Пауза, затем она кивает на стальную дверь внизу:
— Я пыталась ее вскрыть раза четыре. Каждый раз он меня ловил, и я после этого по неделе не ела.
Она не рассказывает ему, каким было наказание за ту записку. Этого никто никогда не узнает.
Якоб медленно спускается по бетонным ступеням и отодвигает в сторону лист фанеры.
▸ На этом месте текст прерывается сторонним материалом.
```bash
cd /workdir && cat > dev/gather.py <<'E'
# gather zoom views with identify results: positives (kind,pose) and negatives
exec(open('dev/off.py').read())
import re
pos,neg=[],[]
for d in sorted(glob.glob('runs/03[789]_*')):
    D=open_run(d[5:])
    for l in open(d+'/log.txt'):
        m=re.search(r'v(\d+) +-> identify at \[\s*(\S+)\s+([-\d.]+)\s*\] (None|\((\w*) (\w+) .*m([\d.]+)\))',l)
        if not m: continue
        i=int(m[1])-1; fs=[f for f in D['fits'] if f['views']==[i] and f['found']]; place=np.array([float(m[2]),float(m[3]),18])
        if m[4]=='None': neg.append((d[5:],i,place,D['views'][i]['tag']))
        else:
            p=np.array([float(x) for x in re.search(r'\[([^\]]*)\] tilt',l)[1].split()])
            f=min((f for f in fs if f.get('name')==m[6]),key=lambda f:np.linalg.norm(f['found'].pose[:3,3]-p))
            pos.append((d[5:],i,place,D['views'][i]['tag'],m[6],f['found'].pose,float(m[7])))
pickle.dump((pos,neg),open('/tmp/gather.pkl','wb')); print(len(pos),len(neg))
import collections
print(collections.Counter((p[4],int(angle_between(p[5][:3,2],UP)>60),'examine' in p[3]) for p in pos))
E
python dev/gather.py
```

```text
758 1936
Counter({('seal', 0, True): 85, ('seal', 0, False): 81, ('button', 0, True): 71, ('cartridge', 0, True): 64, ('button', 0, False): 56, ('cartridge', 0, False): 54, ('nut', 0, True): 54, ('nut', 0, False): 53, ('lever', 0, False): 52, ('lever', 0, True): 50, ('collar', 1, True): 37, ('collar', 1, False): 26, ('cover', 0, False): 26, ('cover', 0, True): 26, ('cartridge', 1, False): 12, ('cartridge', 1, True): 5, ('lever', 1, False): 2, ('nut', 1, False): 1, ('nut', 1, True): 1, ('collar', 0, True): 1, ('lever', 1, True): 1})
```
Перед ним оказывается другой кусок хлама, с надписью «aruba», и Якоб понимает, что это крыло самолета. Штурман хорошо постарался, чтобы все скрыть. Из середины двери выступает тяжелая ручка, как на подводной лодке.
Два кодовых замка не дают ее повернуть. Они изрядно проржавели, и цифры едва различимы в тусклом свете. Якоб растерян, но пока молчит.
— Сможешь его открыть? — спрашивает Селеста и, не дожидаясь ответа, стучится в дверь. Три длинных, три коротких стука. Заученное приветствие.
— Селеста? — раздается шепот изнутри. — Селеста, это ты?
Селеста закрывает глаза и вздыхает.
— Тебе там хватает воздуха? — спрашивает она.
Голос сотрясают рыдания. Вода плещется об дверь с той стороны. Памела говорит как человек, давно потерявший рассудок:
— Селеста, здесь жуки, огромные, волосатые, они меня отсюда не отпустят.
— Держись, — твердо произносит Селеста и бросает требовательный взгляд на Якоба: дескать, ну же, действуй. — Я тебя отсюда вытащу. Я и мой друг.
— Селеста, ты только не уходи. Пожалуйста. Пожалуйста.
Якоб застыл в недоумении. Зачем два замка? Он ищет логическое объяснение, но не находит. Раздвоение личности? — думает он, вспоминая старого Питера и Штурмана, овладевшего его душой. Нет, вряд ли. Он начинает вращать колесико на первом замке, прислонившись к механизму ухом, в надежде услышать щелчок, но тщетно.
На другом конце взлетной полосы, не освещенном луной, из леса появляются два мужских силуэта. Они вооружены. Они терпеливы. У них было десять лет на подготовку.
— Селеста, я не чувствую пальцев ног, — хнычет Памела, и ее слабый голос заставляет сталь дрожать.
Негодяй запер ее в пустой цистерне, догадывается Якоб и сжимает челюсти. Он набирает слова «ШТУРМАН», «ПЁСИЙ ОСТРОВ» и «ПИТЕР», затем их же задом наперед, затем переводит слова в цифры, но замки не поддаются. Он пытается вспомнить, сколько полароидных снимков было на весле, надеясь найти какую-нибудь закономерность, но наконец сдается.
— Нам нужен какой-нибудь инструмент, чтобы взломать дверь, — виновато признается Якоб. — По-другому не получается.
— Селеста! — кричит девушка в цистерне, лупя кулаками по стальным стенам.
— А ты попробуй, — решительно требует Селеста. Она не замечает приближения мужчин. Но это не важно — она бы не сдвинулась с места, если бы и заметила.